Юлия Александровна встала, стройная, гибкая, и пошла в дом, поправляя на ходу сбившуюся волну русых, отдававших золотом волос.
— Правда, папа, свет большой, большой? Такой большой, вот…
И Митя, сколько мог, раскинул руки.
— И даже больше…
Вздохнул, представляя себе эту величину.
— И нигде в нем второй мамы нет. Людей много–много… А ее нет.
— Верно, милый, верно. Таких других мам не бывает. И не было и не будет.
— Вот и Петр Федорович тоже говорит.
Студент поперхнулся… Закашлялся.
Алехин засмеялся.
И чем гуще ночь наливалась синью над потухавшими вершинами сада, тем громче, сплошью трещали цикады и в жасминах трепетнее разгорались лучиоли.
II
Инженера Алехина звали русским Эдисоном.
— Терпеть не могу этикеток. Налепят «бургонское» на простое кизлярское. Точно оно от этого лучше. И почему Эдисон не американский Алехин?

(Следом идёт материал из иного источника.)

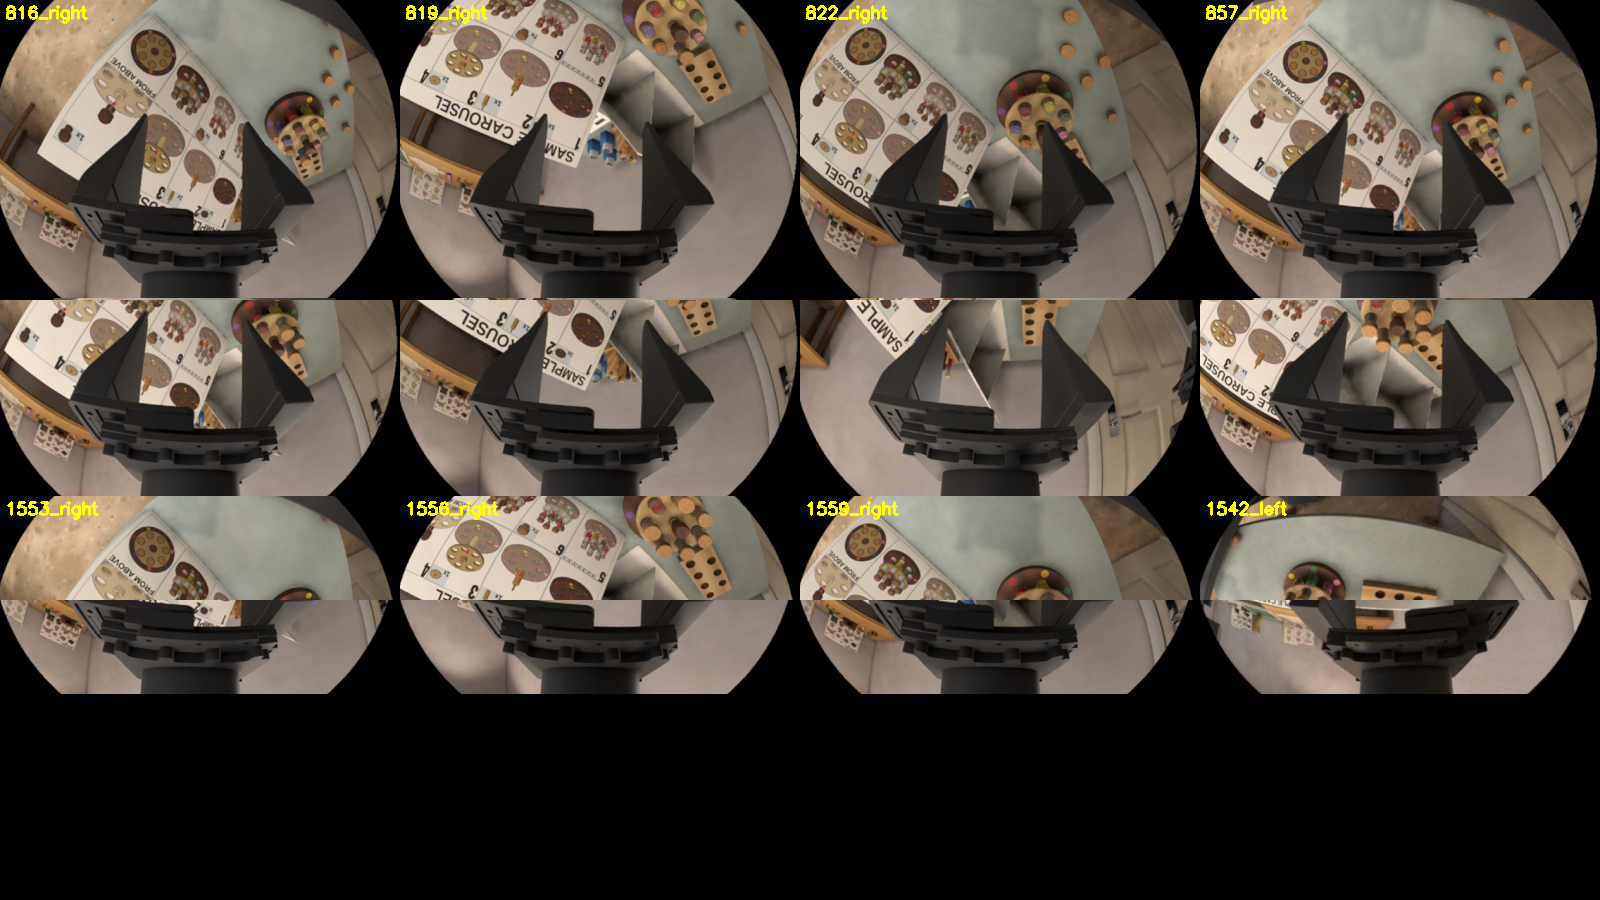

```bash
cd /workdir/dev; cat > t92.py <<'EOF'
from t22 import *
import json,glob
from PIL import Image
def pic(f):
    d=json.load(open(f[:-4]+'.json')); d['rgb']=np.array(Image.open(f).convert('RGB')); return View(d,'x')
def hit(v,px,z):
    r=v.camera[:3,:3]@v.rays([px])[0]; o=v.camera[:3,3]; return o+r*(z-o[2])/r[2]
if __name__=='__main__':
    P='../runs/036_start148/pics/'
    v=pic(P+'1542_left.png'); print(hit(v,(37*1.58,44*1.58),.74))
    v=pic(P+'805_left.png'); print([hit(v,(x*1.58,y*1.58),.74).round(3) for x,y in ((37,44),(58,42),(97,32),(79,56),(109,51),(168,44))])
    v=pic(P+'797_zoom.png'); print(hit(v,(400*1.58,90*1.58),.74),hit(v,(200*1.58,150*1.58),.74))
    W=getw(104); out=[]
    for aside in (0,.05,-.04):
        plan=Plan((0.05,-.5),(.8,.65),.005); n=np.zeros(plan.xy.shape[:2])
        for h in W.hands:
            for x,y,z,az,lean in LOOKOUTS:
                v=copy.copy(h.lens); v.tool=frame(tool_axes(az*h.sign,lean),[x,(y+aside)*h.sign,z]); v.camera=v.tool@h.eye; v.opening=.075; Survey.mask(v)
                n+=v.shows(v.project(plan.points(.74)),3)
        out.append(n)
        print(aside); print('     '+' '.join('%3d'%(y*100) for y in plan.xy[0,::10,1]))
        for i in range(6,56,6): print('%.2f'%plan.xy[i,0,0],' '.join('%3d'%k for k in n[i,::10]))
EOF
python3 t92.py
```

И у него это не было ни самомнением, ни самохвальством.
Сам свой предок, он, как, Ломоносов, пешком с далекого севера пришел в Петербург и вместо всякого багажа принес с собою неистощимый запас энергии. Целые поколения моряков, боровшихся во льдах в белые ночи с грозными непогодами Северного океана и снежными вьюгами полярных тундр, оставили ему в наследство непобедимую нравственную силу. «Меня ничем не ушибешь», — говорил он в Технологическом институте. — И не удивишь! Меня ребенком стамухи[1]
уносили в голомя[2]. Я и там не терял головы».